Cory Doctorow’s “Walkaway” – some comments

This post started as a Twitter thread – I’m reposting here to elaborate a bit (and fix some typos).

I recently  read  Cory Doctorow‘s novel “Walkaway”. It scathingly turns on the increasing inequality & proposes an anarchist-style rebellion consisting of people simply walking away and renouncing “default” society. It’s quite a page turner, and so definitely worth reading.

I have my difficulties with one plot point, though: The notion of gaining eternal(-ish) life by uploading your personality. First, I don’t think that will ever happen, technology-wise; second, I don’t think our personality, our being-as-human, makes any sense without a body.
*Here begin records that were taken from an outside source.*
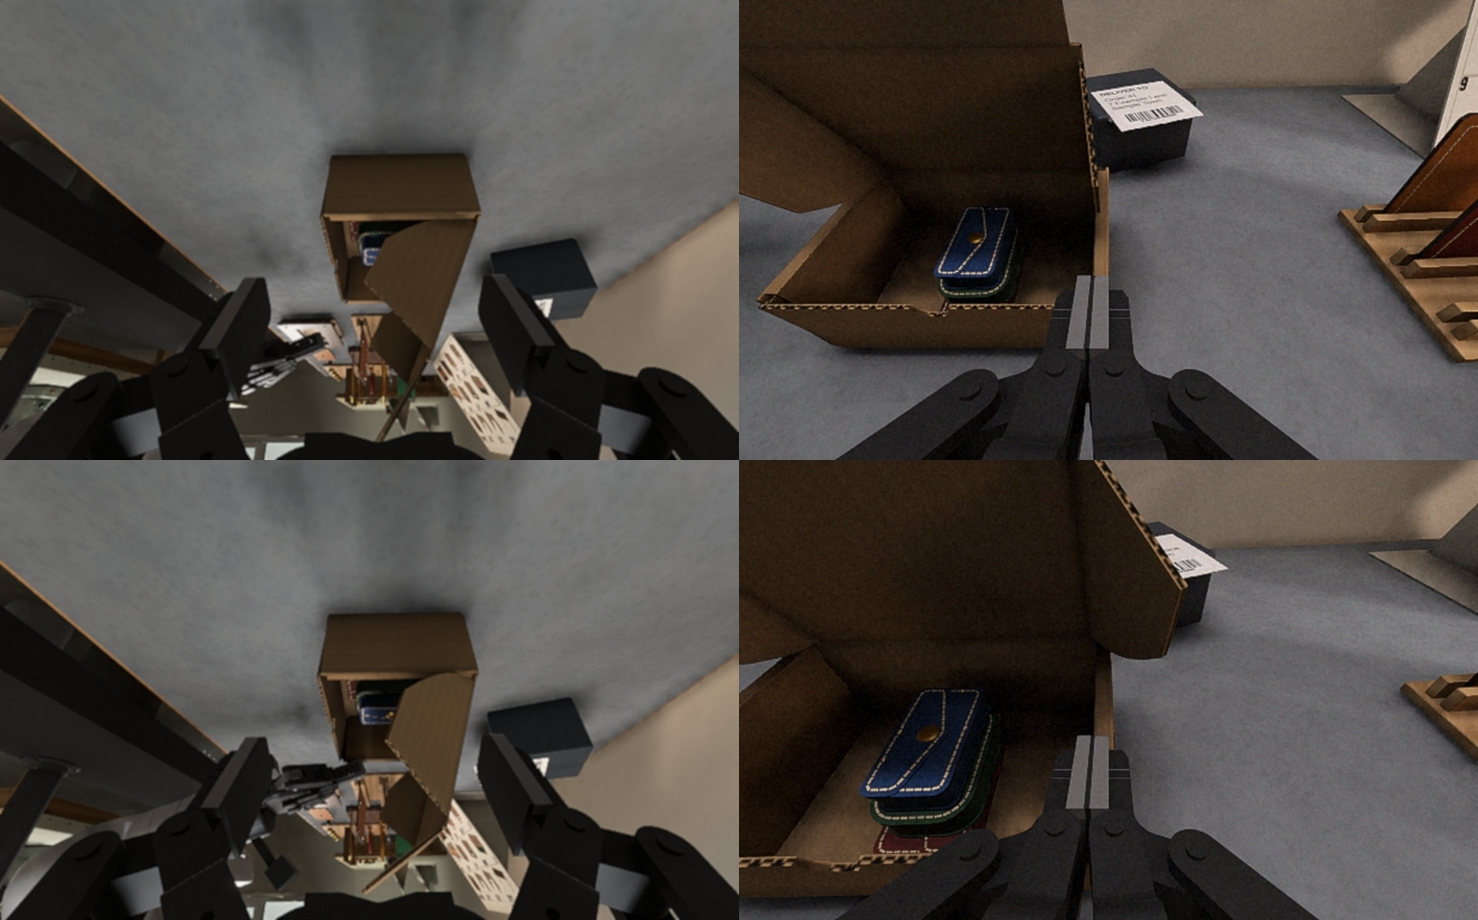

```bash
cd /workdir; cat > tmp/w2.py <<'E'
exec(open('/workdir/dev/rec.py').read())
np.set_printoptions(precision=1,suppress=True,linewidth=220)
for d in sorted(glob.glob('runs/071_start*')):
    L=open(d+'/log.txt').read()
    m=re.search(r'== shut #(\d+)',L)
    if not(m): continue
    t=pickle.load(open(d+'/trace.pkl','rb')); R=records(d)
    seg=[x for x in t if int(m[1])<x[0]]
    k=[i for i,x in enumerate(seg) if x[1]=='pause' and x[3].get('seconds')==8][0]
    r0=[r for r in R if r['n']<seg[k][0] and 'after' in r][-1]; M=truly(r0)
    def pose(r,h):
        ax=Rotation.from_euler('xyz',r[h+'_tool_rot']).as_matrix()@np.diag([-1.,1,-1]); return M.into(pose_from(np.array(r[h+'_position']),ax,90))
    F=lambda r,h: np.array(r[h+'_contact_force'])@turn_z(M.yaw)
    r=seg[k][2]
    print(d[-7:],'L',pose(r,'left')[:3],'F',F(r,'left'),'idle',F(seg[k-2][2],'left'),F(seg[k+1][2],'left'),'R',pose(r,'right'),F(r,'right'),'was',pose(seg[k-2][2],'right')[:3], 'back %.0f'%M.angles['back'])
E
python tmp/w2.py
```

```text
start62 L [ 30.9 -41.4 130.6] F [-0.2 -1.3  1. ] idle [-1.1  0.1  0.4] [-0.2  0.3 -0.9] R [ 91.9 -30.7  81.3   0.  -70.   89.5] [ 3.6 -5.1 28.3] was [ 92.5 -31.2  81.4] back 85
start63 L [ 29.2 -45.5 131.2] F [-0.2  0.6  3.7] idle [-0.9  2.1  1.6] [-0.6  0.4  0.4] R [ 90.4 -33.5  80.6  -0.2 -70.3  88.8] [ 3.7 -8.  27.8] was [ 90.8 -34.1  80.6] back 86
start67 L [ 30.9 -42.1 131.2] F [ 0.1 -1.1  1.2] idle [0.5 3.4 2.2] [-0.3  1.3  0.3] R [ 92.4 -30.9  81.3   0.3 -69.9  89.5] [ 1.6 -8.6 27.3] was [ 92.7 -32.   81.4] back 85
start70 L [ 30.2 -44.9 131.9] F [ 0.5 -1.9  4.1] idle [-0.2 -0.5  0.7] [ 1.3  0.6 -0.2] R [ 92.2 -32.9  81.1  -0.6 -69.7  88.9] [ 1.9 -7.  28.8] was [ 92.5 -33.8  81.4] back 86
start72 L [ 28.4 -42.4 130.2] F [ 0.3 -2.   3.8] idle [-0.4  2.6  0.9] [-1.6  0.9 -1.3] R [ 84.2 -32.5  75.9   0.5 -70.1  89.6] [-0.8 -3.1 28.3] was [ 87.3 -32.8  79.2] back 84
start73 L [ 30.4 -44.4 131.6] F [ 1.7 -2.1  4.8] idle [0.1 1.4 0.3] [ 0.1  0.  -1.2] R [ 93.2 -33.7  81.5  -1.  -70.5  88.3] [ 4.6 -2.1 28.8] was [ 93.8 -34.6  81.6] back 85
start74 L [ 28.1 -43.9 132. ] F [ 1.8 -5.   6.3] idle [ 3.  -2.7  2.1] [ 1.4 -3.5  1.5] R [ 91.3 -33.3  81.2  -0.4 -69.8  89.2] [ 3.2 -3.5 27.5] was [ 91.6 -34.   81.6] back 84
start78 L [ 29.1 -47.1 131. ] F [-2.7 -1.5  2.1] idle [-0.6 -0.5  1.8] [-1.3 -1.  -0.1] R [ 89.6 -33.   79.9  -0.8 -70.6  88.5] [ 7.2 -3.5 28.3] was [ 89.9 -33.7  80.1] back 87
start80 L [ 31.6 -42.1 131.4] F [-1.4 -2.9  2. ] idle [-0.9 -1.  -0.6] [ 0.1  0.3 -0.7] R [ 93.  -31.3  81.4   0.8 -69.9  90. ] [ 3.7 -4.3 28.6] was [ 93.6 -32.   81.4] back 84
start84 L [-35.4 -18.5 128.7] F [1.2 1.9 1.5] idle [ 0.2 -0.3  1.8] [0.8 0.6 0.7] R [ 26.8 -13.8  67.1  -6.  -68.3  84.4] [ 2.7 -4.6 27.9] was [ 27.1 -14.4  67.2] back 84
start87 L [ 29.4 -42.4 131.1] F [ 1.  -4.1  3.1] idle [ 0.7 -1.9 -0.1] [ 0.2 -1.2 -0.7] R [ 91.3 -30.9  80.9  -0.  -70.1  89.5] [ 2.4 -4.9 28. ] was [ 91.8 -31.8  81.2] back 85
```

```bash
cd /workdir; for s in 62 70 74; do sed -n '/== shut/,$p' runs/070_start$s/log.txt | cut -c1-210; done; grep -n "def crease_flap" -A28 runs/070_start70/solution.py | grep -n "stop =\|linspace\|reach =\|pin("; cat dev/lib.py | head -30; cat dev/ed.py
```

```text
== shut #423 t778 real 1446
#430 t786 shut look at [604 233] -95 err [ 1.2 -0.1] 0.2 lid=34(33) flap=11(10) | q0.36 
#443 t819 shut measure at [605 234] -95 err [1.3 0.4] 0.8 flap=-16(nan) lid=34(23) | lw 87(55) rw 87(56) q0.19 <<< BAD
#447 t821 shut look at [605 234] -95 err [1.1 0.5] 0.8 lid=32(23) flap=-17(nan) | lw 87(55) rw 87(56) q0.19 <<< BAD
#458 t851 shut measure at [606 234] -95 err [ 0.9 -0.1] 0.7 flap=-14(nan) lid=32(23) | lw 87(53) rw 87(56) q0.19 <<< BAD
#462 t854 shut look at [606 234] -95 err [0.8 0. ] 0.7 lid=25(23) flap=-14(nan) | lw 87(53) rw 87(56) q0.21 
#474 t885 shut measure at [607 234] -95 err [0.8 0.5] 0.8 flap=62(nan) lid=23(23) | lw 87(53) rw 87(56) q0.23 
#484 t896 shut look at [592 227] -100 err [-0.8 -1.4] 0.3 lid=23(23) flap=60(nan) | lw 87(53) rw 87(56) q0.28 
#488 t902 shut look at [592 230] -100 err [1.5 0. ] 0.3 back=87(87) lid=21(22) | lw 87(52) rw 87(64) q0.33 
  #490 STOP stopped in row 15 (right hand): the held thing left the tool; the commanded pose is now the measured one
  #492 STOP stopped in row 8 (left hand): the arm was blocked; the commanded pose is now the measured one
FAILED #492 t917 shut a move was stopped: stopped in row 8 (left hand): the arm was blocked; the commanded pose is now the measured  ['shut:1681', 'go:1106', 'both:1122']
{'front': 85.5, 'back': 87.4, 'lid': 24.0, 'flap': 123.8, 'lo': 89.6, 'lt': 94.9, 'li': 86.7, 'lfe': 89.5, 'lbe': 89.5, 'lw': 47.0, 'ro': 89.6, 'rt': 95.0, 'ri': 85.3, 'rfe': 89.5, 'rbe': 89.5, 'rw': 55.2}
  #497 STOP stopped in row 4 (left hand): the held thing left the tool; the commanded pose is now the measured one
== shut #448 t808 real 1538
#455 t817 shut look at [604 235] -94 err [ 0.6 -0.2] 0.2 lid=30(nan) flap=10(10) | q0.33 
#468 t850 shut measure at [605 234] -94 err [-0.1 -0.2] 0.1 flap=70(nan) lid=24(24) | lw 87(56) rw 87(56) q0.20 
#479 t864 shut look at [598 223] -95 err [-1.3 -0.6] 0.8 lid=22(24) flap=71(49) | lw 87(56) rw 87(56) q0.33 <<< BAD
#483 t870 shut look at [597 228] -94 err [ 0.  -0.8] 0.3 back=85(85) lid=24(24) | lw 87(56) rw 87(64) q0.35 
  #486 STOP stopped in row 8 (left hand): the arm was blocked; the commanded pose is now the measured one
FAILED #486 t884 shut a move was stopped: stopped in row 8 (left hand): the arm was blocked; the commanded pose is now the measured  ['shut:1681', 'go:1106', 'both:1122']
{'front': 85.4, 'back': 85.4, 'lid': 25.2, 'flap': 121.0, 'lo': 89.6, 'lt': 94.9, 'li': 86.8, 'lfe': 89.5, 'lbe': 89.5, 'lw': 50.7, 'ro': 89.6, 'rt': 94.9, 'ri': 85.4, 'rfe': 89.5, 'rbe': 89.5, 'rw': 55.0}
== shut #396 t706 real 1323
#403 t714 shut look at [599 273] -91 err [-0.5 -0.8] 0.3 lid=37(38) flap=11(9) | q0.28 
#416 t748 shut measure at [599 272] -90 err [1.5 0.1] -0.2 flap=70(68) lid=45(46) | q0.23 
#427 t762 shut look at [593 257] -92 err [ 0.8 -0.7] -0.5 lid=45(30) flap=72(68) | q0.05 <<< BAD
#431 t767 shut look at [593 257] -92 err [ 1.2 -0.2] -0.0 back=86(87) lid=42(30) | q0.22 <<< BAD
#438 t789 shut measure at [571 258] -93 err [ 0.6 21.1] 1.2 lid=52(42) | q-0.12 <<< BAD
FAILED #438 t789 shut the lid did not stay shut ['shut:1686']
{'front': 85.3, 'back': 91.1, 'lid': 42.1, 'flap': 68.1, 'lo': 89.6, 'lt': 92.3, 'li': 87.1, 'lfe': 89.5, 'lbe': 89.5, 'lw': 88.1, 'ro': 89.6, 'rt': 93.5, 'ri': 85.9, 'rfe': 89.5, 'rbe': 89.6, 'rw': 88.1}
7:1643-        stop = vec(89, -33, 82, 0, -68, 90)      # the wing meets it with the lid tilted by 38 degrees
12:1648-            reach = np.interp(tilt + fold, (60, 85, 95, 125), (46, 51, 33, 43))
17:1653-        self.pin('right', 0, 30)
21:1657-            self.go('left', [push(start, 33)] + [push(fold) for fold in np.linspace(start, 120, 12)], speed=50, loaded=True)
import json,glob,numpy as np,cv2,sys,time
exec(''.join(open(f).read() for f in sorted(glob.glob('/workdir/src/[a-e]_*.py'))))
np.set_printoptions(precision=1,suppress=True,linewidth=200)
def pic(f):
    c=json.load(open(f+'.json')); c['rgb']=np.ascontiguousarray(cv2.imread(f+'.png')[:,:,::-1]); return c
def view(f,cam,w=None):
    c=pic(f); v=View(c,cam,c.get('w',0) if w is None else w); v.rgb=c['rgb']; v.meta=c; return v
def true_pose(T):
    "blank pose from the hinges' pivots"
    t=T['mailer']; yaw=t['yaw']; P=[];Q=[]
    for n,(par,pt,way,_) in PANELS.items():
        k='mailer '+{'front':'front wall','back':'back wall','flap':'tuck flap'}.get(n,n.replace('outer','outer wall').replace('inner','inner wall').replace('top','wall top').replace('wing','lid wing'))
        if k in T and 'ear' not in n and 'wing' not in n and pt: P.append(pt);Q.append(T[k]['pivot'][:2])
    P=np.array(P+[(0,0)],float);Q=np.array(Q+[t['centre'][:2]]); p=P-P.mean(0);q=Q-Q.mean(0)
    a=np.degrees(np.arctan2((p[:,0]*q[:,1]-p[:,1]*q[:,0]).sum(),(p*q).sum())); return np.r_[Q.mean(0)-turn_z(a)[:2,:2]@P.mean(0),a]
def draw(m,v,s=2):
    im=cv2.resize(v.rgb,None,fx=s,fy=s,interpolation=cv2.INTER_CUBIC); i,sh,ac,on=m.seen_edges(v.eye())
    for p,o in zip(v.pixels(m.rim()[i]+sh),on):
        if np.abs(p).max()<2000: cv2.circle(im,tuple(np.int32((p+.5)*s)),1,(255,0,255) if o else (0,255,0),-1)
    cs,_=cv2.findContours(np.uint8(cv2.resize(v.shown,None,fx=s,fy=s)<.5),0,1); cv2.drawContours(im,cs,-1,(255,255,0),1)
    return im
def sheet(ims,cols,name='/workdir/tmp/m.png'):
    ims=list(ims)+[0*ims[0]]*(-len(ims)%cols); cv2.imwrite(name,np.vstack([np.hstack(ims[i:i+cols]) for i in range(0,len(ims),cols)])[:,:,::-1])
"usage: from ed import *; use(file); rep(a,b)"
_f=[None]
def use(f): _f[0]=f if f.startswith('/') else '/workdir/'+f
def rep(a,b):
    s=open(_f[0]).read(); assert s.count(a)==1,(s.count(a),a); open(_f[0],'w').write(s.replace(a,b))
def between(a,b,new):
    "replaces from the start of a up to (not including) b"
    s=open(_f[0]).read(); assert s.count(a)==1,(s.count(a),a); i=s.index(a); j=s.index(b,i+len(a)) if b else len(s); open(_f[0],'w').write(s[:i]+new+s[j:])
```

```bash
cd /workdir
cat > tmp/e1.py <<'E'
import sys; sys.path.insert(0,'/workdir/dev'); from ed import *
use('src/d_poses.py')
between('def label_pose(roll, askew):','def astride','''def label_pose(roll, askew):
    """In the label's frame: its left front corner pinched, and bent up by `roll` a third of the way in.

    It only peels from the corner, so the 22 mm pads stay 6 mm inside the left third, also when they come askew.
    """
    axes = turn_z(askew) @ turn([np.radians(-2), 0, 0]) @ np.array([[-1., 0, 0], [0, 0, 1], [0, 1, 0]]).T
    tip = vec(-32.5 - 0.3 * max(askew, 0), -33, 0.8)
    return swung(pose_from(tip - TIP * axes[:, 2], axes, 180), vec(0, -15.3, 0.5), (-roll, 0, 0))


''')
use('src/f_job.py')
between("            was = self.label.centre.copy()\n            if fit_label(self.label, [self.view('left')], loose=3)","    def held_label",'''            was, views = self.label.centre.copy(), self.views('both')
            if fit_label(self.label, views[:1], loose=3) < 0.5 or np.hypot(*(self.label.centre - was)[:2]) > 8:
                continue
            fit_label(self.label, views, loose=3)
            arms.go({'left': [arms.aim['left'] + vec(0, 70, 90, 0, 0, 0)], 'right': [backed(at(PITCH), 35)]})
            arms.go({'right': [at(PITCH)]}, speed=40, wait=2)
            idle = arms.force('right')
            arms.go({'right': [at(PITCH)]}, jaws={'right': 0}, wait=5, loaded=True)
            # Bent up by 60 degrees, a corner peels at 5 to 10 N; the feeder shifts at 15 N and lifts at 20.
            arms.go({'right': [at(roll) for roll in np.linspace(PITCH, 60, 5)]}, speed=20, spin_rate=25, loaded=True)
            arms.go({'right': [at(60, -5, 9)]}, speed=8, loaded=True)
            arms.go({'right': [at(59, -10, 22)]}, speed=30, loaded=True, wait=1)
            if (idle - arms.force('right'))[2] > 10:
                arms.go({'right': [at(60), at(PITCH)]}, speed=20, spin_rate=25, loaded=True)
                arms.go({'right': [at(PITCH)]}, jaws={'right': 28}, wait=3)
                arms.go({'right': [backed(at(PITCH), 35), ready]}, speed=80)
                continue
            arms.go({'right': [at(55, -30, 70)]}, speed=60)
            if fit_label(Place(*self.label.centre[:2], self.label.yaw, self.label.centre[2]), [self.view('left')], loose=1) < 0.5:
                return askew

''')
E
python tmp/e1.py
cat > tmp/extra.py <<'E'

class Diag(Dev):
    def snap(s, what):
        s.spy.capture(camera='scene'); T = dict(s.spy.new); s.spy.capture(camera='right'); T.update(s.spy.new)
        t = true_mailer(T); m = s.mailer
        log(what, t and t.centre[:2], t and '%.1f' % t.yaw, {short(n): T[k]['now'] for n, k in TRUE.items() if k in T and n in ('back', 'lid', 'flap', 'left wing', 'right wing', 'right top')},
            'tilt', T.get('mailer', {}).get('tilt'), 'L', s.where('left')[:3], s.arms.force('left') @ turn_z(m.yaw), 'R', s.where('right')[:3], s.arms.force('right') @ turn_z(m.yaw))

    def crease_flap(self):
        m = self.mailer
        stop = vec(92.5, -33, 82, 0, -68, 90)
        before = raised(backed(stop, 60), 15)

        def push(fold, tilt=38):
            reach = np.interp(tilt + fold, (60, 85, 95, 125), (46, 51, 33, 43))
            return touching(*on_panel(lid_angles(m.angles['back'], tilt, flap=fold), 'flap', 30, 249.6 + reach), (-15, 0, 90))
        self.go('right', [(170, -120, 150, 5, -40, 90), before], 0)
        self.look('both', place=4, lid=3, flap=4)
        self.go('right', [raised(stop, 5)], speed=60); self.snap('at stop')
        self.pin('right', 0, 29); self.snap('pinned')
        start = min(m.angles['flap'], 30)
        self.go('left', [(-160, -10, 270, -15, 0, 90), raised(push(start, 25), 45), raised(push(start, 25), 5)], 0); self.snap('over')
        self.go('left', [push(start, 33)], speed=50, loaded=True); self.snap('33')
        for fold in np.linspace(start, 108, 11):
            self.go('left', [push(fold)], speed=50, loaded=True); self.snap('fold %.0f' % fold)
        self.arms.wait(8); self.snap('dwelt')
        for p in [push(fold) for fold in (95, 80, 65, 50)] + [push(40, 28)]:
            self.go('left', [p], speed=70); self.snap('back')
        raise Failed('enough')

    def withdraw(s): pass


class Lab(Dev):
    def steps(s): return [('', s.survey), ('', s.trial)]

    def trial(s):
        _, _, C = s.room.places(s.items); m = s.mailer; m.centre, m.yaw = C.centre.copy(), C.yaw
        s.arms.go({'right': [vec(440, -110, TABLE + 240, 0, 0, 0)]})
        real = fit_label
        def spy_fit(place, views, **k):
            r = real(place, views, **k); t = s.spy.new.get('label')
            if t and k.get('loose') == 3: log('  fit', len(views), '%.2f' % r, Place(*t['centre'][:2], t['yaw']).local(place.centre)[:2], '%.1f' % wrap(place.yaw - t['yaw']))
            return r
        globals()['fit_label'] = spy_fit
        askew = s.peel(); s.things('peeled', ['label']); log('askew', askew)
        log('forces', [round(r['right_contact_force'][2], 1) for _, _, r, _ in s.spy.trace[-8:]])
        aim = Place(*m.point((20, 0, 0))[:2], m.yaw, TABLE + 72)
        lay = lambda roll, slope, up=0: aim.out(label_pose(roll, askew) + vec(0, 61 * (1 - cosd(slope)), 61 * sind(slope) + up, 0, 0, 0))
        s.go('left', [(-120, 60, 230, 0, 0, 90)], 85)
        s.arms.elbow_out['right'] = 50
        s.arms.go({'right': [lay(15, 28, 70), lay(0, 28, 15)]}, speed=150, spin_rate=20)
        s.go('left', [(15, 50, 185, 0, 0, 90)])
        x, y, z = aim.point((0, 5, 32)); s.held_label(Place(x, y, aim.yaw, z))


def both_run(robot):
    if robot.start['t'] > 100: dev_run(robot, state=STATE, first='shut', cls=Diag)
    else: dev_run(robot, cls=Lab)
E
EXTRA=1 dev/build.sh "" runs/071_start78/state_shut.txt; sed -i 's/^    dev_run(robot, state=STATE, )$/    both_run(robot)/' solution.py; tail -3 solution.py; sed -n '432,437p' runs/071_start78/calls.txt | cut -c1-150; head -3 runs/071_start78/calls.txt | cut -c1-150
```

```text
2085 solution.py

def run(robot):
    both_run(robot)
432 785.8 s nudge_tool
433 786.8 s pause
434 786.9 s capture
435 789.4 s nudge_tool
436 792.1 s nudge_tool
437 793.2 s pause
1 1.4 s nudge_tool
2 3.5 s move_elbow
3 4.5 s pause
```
“We” are not just spirit, not just reasoning and thought as located in Broca’s and Wernicke’s areas and the pre-frontal cortex, but are the result of processes all over the brain, in the limbic system and thalamus etc, all of which are strongly linked to our bodily functions.

In that sense, there doesn’t seem to be a well-defined “me” which can be reduced to pure spirit or to computation. “I”, the conscious me, is an interpretation, a kind of self-regulation mechanism as Maturana proposed with his autopoiesis, whose “location” is not definable.

Moreover, the actual practical problems involved in a “mind scan” are daunting and apparently unsolvable – there is no known non-destructive way of mapping out the neural connections in a living brain, and even if there were, the dynamics of different proteins and complex neurotransmitter mechanisms is still largely unknown. Some of these problems might indeed be solved the next 50 years – the novel is set around 2070 –  but others, like the physical problems of probing molecular-sized networks with non-destructive methods (which may be impossible in principle due to Heisenberg’s indeterminacy relations and the wave/particle duality) and getting an actual electron microscope inside someone’s brain; and not least, the philosophical and neurological problem of what consciousness  even is don’t seem to going anywhere even in the next five hundred years. To put it another way, as a practical proposition (as opposed to say, as a thought experiment or a plot point in a science fiction novel) the notion of personality upload should not be taken seriously by any intelligent person – and this would, like space travel elsewhere, not be a problem with the novel if it weren’t for the fact that too many people actually do take the idea seriously these days.

The idea of virtual communication as that of disembodied souls was important in the early Californian Internet community, as can be seen from Stewart Brand’s early focus on “out of body” experience in gamers. John Perry Barlow also liked to dwell on the idea, and it was often discussed in The Well, the early Californian message board. But as a theory of consciousness or of mind I think it’s a red herring.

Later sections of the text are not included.